Bentham was only willing to modify the solitary confinement of each inmate in the panopticon because of the great expense of constructing an entire cell for each person. Economy was an overriding concern in running the panopticon – economy and productivity. Bentham was concerned to maximize the coerced labour of the inmates. After all, ‘industry is a blessing; why paint it as a curse?’ Seven-and-a-half hours a day sufficed for sleep, and an hour-and-a-half total for meals, for after all, he admonished, ‘let it not be forgotten, meal times are times of rest: feeding is recreation.’ There is no reason why inmates should not be forced to work 14 or even 15 hours a day, six days a week. Indeed, Bentham wrote to a friend that he had been ‘afraid’ of revealing many of his proposed savings, ‘for fear of being beat down’. He had in mind working the inmates no less than ‘sixteen and a half profitable hours’ a day, dressing them without stockings, shirts or hats, and feeding them exclusively on potatoes, which at that time were regarded even by the poorest citizens as fit only for animal fodder. Bedding was to be as cheap as possible with sacks used instead of sheets, and hammocks instead of beds.

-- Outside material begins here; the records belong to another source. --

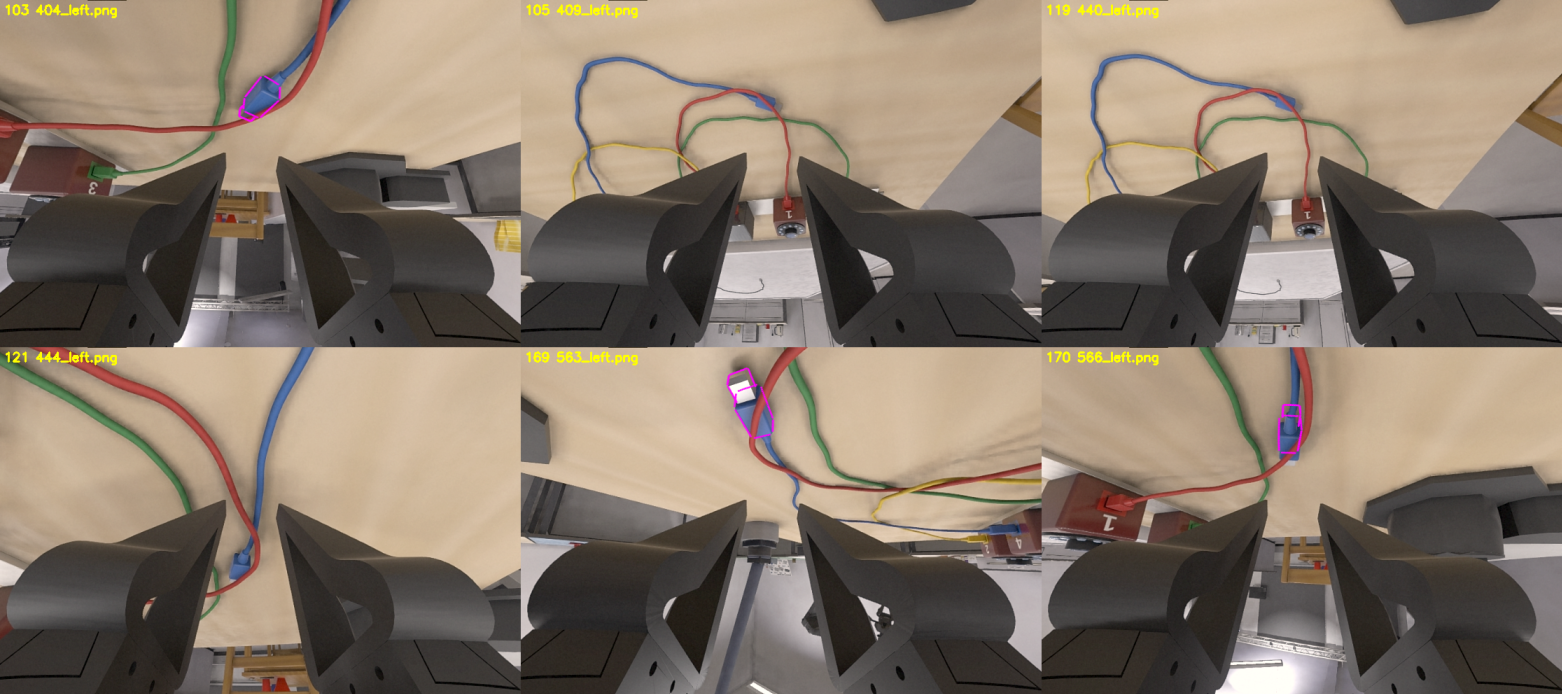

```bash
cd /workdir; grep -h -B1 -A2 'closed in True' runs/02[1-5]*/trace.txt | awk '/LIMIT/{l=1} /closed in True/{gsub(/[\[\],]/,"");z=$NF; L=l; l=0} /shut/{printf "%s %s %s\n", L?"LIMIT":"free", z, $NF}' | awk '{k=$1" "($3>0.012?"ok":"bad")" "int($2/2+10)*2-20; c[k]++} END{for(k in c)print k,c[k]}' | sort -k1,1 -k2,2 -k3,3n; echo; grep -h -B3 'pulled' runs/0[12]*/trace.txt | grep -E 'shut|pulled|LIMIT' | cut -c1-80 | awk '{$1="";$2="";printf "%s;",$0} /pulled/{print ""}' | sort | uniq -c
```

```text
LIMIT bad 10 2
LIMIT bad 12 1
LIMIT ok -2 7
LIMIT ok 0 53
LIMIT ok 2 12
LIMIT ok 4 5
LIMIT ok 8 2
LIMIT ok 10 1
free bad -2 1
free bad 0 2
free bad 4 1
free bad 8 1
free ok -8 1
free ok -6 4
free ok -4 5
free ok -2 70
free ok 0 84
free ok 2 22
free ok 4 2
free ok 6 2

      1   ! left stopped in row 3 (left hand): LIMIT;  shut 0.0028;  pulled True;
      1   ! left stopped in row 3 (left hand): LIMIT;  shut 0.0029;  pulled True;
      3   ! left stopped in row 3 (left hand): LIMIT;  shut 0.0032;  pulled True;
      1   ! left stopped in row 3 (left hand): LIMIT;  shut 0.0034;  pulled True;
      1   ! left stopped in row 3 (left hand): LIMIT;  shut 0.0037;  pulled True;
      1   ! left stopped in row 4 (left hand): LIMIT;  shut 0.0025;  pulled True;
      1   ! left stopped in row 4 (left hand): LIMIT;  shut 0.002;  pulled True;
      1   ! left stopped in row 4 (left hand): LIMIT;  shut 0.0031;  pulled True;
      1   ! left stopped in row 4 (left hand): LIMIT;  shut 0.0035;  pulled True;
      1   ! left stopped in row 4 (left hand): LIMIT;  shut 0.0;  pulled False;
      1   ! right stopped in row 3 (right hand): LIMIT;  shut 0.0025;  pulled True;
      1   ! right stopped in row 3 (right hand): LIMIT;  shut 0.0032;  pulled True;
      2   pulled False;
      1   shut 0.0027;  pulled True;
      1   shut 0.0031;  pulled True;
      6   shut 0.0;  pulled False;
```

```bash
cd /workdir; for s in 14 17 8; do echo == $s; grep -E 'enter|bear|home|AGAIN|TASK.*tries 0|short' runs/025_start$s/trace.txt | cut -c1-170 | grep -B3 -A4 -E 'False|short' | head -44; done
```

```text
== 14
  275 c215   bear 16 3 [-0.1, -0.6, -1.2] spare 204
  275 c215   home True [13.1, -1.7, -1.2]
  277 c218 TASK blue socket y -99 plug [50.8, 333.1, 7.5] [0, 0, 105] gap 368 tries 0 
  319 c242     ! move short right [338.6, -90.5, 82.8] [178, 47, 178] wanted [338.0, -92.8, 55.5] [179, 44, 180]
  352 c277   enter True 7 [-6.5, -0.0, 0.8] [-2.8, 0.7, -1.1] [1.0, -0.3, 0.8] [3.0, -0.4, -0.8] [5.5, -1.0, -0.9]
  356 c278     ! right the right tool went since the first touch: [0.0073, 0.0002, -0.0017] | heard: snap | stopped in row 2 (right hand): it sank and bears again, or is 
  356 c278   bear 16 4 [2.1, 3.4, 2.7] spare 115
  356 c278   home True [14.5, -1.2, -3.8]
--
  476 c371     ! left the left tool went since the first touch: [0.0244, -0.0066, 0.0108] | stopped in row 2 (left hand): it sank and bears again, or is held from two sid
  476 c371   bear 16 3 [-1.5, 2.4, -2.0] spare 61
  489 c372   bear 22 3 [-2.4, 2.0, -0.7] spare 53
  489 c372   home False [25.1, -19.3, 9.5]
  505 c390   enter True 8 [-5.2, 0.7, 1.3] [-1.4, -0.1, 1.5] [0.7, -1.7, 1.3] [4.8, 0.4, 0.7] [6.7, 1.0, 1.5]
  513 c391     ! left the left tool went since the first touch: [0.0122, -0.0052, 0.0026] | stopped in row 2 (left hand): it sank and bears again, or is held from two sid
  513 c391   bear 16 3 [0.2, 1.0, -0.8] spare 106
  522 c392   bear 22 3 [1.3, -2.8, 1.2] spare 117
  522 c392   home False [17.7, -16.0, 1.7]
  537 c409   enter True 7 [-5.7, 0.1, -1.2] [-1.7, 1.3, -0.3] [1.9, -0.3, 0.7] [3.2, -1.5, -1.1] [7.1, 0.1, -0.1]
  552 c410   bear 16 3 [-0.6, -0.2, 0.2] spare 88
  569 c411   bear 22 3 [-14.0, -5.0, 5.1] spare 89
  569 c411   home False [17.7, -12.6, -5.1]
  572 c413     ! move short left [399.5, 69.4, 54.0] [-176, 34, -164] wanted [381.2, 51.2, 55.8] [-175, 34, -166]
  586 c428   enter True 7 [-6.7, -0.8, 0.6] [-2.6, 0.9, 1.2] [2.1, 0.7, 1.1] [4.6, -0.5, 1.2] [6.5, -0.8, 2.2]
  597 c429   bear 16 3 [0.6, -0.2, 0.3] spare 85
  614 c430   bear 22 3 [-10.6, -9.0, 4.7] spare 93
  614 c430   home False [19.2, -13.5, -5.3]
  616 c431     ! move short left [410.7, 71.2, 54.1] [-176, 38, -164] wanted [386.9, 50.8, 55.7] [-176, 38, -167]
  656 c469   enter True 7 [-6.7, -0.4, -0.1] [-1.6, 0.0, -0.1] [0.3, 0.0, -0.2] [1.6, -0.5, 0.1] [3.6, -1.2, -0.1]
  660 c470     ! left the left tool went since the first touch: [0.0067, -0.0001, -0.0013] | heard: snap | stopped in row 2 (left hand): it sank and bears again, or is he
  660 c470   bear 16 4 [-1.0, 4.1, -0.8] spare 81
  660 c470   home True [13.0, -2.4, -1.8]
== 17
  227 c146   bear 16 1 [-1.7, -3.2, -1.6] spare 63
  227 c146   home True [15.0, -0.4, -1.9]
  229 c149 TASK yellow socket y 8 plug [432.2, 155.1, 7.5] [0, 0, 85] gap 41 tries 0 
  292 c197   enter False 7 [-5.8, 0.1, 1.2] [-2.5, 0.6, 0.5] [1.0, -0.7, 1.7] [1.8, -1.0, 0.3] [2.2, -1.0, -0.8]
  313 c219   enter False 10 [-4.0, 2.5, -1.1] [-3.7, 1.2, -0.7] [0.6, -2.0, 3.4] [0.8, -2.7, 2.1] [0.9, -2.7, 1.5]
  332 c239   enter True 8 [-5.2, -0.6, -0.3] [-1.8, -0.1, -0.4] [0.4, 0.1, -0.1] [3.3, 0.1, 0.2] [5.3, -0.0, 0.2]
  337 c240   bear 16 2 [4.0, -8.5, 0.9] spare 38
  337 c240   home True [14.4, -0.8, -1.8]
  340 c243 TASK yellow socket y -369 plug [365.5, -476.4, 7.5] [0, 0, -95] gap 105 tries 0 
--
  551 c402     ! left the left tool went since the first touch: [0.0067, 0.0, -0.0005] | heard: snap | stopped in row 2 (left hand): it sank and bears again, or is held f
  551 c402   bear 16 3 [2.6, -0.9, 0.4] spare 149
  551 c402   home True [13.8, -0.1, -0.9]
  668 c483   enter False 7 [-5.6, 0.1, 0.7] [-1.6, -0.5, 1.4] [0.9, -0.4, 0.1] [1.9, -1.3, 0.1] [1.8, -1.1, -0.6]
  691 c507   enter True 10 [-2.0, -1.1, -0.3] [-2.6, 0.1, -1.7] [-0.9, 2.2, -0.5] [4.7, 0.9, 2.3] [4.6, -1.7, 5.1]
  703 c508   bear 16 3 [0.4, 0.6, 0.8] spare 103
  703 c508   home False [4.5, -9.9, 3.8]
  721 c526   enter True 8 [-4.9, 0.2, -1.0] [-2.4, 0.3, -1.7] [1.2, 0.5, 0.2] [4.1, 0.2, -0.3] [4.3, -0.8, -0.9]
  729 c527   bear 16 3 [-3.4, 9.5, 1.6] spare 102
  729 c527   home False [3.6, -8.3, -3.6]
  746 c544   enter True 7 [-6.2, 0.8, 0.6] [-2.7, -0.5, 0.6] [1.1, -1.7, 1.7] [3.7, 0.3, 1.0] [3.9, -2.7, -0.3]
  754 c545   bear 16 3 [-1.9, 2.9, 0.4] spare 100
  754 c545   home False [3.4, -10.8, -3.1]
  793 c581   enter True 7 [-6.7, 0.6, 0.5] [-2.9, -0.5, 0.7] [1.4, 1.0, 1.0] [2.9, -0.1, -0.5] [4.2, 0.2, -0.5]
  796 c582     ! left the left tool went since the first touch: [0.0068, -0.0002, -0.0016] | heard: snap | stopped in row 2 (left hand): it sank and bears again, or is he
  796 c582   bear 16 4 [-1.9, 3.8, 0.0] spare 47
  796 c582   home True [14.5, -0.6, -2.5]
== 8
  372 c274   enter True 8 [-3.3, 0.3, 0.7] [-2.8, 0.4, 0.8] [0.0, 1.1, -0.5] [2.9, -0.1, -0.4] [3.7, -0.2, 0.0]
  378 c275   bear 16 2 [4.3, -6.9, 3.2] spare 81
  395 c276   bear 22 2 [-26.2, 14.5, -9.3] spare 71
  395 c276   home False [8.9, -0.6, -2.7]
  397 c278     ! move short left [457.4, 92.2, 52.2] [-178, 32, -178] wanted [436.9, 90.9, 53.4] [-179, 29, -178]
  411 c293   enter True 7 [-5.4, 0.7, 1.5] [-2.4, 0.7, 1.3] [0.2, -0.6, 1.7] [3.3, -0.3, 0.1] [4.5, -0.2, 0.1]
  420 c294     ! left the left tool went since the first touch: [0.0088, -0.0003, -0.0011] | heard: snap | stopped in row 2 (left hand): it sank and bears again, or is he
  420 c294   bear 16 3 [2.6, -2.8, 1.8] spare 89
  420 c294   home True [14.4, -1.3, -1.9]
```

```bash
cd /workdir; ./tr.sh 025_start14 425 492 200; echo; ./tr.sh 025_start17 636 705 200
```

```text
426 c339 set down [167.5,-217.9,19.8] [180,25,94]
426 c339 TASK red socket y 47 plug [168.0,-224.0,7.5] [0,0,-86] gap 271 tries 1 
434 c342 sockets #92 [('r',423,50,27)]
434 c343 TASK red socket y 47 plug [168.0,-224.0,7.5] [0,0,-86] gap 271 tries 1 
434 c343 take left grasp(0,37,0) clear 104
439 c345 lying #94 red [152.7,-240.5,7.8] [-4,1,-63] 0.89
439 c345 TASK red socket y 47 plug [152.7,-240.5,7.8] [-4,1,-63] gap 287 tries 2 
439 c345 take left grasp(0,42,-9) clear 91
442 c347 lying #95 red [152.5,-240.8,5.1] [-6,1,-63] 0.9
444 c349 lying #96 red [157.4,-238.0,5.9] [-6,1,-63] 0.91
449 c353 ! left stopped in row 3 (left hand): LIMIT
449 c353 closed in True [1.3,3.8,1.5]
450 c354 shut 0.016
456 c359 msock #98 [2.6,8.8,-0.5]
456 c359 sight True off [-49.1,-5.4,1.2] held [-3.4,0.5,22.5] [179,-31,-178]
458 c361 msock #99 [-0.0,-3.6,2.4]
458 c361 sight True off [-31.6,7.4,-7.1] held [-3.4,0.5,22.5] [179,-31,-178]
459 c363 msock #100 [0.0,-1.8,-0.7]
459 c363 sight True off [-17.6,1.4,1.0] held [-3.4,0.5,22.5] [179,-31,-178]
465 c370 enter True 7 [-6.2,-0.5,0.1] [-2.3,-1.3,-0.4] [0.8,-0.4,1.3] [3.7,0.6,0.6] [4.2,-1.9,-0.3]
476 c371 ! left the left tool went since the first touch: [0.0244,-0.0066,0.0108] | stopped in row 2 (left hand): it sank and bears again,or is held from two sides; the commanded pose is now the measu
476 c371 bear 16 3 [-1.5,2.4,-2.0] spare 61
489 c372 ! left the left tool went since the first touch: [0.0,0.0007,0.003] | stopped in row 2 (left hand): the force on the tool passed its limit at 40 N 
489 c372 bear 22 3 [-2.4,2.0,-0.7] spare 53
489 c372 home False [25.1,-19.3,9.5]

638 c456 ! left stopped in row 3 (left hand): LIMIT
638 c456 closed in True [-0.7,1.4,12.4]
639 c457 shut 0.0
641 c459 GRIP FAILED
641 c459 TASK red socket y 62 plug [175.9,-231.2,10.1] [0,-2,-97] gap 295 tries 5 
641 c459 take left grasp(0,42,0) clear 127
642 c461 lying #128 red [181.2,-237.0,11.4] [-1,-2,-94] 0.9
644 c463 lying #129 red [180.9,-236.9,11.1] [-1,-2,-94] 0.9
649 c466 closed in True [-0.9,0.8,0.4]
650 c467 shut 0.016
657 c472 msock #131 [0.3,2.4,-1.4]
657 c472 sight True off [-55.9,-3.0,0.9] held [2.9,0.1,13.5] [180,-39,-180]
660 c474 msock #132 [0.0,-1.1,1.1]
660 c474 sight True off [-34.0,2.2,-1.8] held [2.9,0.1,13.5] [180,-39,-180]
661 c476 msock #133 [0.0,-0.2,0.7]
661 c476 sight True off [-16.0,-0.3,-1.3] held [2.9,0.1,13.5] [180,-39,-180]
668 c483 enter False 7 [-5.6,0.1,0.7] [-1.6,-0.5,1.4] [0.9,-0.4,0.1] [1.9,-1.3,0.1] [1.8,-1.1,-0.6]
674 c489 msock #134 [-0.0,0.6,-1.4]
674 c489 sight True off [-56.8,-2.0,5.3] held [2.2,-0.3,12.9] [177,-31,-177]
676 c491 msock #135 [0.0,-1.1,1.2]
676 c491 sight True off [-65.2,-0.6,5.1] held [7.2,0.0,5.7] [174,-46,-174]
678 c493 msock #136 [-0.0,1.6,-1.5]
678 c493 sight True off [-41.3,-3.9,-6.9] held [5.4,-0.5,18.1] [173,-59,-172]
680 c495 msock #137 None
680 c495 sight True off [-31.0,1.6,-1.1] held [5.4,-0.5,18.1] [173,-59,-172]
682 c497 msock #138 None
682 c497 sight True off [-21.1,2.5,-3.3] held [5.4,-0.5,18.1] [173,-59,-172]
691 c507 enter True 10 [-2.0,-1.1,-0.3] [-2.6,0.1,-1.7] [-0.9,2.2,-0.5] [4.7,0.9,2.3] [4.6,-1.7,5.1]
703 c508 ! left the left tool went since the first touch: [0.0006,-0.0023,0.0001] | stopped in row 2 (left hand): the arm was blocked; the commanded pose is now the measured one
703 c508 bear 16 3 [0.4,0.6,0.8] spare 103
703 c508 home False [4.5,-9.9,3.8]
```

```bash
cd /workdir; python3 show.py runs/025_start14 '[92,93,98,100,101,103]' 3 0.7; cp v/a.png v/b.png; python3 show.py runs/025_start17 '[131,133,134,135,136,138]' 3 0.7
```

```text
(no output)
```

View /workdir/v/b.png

Bentham's overriding concern with economy and productivity is made understandable by a crucial element in his panopticon plan – an element often neglected by later historians. For the Great Inspector was to be none other than Bentham himself. Prisons of the realm, and presumably eventually schools and factories, were to be contracted out to Bentham, who would be contractor, inspector and profit-maker from the scheme. It is no wonder then, that Bentham had such supreme confidence in the ability of the inspector to maximize his own happiness along with the happiness of the ‘greatest number’ of panopticon inmates at the same time. Bentham's long-term gain, if not the ‘greatest happiness’ of the prisoners, was also to be ensured by long-run provisions that would keep ‘released’ prisoners in the almost permanent thrall of the inspector. In Bentham's final plan for his panopticon, no prisoner would be released unless he enlisted in the army; enlisted in the navy; or had a bond of £50 posted for him by a ‘responsible householder’. It must be realized that £50 was a handsome sum at a time when the average unskilled labourer received a wage of about 10 shillings a week – or about two year's salary. The bond was to be renewed annually, and any failure to renew would subject the prisoner to be shipped back to the panopticon, ‘though it should be for life’. Why would any responsible householder be interested in posting a £50 bond for an ex-prisoner? To Bentham, the answer was clear: only if the prisoner was willing to contract his labour to that householder, with the understanding that the householder would have the same power over the labourer as that ‘of a father over his child, or of a master over his apprentice’. Since this mammoth bond had to be renewed every year, the ex-prisoner was envisioned by Bentham as a perpetual slave to the householder. If there was no bond, the prisoner would have to shipped to a ‘subsidiary establishment’, also run on panopticon principles. And who better to run such establishments than the main prison contractor, i.e. Bentham himself? Indeed, all the conditions of the panopticon were designed to induce the prisoners or other inmates to be enslaved to the contractor (Bentham) virtually for life.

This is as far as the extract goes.